Lois C. Hawkins has recently honored NOMA once again with the donation of funds to construct a special gallery dedicated to the exhibition
of her late husband's collection. The gallery, a lovely 1,100 square-foot area on NOMA's second floor, has been specifically designed as
an intimate viewing space for these exquisitely crafted works in porcelain, so that a significant portion of the collection can be shown
at a given time. The Museum will rotate the Meissen pieces on exhibition to demonstrate the breadth and depth of the Hawkins Collection.

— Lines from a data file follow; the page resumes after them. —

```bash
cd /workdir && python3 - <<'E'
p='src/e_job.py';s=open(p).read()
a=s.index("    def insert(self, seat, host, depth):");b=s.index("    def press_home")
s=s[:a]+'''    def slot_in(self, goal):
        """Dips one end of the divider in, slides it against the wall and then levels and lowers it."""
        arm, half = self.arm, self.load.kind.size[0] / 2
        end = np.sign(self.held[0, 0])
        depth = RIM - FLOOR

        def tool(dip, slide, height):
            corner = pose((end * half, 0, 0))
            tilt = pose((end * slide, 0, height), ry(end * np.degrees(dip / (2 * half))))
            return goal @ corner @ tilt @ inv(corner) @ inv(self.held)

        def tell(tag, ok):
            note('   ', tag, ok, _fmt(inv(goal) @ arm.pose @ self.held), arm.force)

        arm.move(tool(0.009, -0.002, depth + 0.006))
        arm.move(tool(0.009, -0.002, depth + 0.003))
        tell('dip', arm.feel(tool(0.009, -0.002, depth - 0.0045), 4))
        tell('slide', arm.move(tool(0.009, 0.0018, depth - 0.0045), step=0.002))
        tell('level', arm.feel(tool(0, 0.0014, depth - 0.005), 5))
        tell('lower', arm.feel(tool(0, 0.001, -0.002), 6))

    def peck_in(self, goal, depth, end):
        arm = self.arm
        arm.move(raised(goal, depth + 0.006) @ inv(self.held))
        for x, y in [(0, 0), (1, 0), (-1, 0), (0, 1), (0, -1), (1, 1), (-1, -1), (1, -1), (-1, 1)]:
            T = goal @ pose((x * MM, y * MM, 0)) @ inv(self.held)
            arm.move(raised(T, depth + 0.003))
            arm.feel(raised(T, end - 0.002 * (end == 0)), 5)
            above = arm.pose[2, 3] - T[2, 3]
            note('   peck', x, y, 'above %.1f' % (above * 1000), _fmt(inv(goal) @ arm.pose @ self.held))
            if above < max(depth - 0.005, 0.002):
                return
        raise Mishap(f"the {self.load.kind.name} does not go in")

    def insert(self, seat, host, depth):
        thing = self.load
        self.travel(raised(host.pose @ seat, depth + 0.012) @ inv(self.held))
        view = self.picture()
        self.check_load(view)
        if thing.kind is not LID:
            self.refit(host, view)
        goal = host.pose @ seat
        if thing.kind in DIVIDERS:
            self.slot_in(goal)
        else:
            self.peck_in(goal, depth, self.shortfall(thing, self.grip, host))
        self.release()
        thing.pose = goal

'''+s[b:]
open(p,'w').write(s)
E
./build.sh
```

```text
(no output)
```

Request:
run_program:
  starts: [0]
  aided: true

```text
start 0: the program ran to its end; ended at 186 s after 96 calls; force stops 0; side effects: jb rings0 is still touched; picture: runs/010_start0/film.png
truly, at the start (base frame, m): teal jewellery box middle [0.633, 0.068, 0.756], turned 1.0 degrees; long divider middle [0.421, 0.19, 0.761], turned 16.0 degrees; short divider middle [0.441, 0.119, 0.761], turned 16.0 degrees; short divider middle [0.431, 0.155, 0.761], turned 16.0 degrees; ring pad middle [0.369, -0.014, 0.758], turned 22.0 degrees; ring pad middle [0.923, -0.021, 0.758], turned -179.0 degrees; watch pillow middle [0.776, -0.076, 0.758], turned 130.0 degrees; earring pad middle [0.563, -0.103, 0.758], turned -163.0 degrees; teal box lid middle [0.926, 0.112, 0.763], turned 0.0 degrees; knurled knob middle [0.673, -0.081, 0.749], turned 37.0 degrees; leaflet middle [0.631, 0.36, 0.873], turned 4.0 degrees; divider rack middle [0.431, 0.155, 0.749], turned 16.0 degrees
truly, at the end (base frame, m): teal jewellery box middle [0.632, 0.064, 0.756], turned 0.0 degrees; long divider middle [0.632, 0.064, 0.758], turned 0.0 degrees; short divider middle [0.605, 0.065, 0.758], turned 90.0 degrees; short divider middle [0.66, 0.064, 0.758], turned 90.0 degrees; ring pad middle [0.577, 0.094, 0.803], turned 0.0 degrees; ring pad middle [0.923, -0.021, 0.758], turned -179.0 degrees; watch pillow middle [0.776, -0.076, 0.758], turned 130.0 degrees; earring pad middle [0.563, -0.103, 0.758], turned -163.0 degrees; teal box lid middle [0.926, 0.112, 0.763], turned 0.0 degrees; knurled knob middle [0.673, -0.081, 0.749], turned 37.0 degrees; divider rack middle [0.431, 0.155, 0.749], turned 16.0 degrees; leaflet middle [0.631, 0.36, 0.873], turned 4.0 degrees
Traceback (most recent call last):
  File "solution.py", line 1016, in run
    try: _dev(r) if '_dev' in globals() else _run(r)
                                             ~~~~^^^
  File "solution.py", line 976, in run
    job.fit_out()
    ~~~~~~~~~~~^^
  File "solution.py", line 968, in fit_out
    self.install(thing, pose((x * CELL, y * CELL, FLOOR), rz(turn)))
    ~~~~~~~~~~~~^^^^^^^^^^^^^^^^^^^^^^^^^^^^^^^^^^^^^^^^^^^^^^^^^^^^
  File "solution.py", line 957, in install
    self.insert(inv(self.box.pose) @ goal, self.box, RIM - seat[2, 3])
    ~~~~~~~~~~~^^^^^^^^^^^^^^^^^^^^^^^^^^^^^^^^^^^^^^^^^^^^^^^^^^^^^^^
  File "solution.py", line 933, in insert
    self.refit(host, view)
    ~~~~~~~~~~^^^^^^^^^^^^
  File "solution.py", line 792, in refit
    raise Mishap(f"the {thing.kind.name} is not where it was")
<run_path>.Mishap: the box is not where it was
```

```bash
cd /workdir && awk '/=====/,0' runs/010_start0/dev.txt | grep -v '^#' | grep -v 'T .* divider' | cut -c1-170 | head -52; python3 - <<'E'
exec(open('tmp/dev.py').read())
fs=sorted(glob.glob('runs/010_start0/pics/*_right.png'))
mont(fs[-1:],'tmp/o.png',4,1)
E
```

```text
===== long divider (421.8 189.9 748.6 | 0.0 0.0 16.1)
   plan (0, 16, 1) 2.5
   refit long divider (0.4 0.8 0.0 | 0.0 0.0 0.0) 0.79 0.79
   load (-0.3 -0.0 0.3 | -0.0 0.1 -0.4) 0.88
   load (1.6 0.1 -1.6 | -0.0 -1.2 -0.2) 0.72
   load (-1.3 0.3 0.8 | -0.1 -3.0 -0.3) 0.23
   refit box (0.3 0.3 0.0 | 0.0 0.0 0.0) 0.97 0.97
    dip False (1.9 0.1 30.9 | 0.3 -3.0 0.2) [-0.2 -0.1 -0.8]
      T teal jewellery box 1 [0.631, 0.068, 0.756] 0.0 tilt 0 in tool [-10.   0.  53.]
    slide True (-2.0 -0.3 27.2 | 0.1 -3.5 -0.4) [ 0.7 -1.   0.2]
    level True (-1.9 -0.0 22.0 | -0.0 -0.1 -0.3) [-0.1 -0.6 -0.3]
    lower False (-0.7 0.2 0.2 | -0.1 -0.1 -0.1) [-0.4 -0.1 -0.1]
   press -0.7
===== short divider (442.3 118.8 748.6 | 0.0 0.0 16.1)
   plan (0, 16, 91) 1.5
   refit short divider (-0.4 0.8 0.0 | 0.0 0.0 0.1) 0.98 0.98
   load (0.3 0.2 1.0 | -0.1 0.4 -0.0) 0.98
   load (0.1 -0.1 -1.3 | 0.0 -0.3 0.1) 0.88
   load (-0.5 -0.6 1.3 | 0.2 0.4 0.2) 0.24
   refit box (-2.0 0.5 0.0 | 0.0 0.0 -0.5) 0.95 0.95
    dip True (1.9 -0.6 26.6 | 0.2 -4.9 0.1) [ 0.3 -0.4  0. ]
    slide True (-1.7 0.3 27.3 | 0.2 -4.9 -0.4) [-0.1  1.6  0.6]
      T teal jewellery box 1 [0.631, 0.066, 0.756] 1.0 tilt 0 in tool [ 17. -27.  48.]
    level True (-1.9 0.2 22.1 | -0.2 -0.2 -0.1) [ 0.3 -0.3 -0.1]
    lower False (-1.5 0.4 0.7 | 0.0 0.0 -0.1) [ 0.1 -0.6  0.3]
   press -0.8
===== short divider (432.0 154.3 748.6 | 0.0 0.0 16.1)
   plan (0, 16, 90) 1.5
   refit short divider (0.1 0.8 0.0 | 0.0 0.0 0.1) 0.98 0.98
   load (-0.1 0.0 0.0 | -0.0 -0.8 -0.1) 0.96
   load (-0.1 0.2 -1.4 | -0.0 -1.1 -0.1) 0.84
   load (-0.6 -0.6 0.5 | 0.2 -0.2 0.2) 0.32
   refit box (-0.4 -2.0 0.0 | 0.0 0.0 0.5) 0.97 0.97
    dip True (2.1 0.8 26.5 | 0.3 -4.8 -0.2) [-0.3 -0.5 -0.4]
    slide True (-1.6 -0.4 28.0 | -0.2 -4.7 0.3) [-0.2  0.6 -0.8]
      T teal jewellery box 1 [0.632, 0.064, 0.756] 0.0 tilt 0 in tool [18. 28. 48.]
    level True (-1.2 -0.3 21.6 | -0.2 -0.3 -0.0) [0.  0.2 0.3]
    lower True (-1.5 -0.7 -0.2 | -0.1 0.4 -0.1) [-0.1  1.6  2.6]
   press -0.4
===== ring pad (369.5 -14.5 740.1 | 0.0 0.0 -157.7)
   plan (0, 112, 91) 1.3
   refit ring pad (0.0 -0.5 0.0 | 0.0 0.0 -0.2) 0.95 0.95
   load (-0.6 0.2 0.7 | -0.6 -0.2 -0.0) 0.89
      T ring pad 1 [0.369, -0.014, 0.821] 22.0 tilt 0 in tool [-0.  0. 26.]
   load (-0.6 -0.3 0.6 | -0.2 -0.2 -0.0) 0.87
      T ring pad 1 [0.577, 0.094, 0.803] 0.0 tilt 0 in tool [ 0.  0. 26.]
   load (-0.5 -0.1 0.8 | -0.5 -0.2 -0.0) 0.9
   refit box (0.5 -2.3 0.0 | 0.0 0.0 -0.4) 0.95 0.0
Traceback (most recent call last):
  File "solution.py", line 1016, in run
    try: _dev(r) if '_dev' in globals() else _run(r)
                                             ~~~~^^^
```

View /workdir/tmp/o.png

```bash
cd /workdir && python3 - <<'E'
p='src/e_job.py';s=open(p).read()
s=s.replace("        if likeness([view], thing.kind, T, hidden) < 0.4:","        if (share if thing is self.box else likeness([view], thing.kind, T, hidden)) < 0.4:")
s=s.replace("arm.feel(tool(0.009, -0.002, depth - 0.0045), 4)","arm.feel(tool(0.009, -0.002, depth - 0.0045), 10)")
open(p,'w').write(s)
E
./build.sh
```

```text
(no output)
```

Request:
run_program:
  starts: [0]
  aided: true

Contemporary audiences may not comprehend the mania for porcelain set off by the development of the formula for true or
hard-paste porcelain at Meissen in late 1709. Among royalty and aristocrats, the possession of porcelain immediately became one
of the major status symbols of the 18th Century, second only to owning an appropriate palace as a mark of rank and privilege.
Mr. Hawkins' fascination for Meissen figures was certainly akin to that of the 18th Century collectors. He was presented the
important Meissen allegorical set of The Four Elements as a gift in 1954. Over the next several decades, Mr. Hawkins acquired
nearly 450 figures and groups. He was entranced by the virtuosity of the work and intrigued that the Meissen factory created an
entirely new European art form when it introduced its now-celebrated figures.
The Hawkins Gallery of Meissen Porcelain showcases these magnificent artworks for NOMA's many visitors.